The aerodynamics is defined by the CL(α), CD(α) tables so the `cfd` function just interpolates in the tables and returns [CL CD].
`objf` calls on `cfd` to get `prop,` and returns `FoM`. `constr` calls on `cfd` to get `prop` and returns `c` which must be <= 0.

The demo program `opt1.m` solves this problem.

• Run the program with different wing areas (different wing loadings) and note the optimal α.
• Verify the observation by analytically showing that the optimum occurs for the α which maximizes CL/CD + tan α   – which if these terms dominates ?
• Then show that L/D max is easily found as the point where a line through the origin is tangent to the drag polar.
• How do your results compare to the cruise speed given in Exercise 6?

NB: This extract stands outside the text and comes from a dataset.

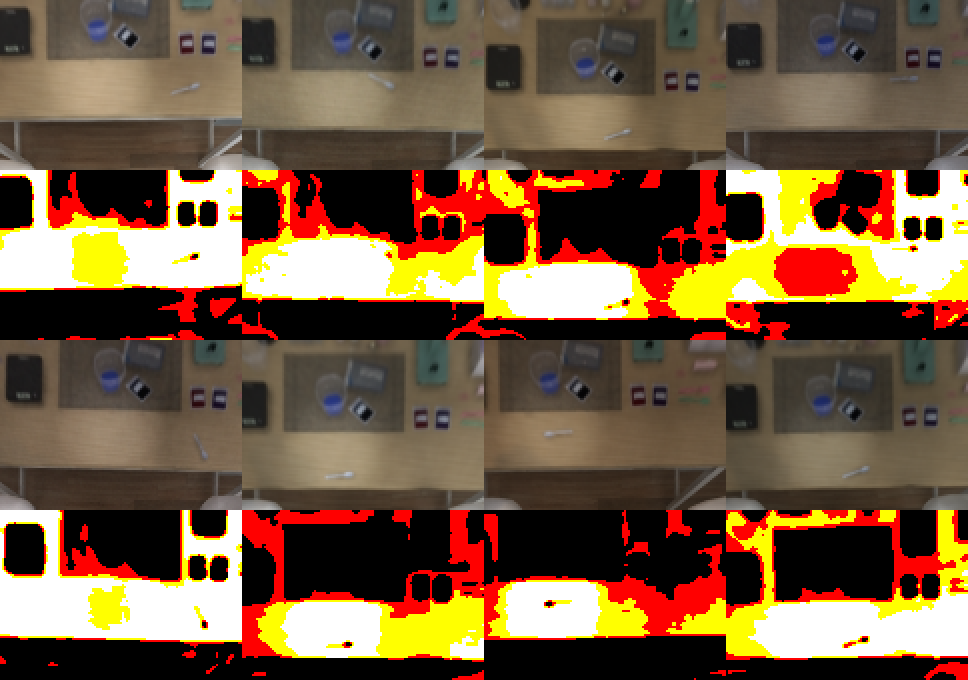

The next task is to modify the `objf` and `constr` functions to find the α,V,θ,T which maximize climb rate
V sin θ when thrust is limited to Tmax. Let r = 1/2 S ρair, w0 = W/r

`              max V sin θ over (α,V,θ,T)              T cos α – V2 CD(α) – w0 sin θ = 0              T sin α + V2 CL(α) – w0 cos θ = 0              T <= Tmax/r`

The problem is solved by setting `DEMO` = 2 in `opt1`, `constr` then defines two equality constraints, and the limit on T is an upper bound in `ub`. Your job is to fill in the missing lines of code and run the optimization with different starting guesses.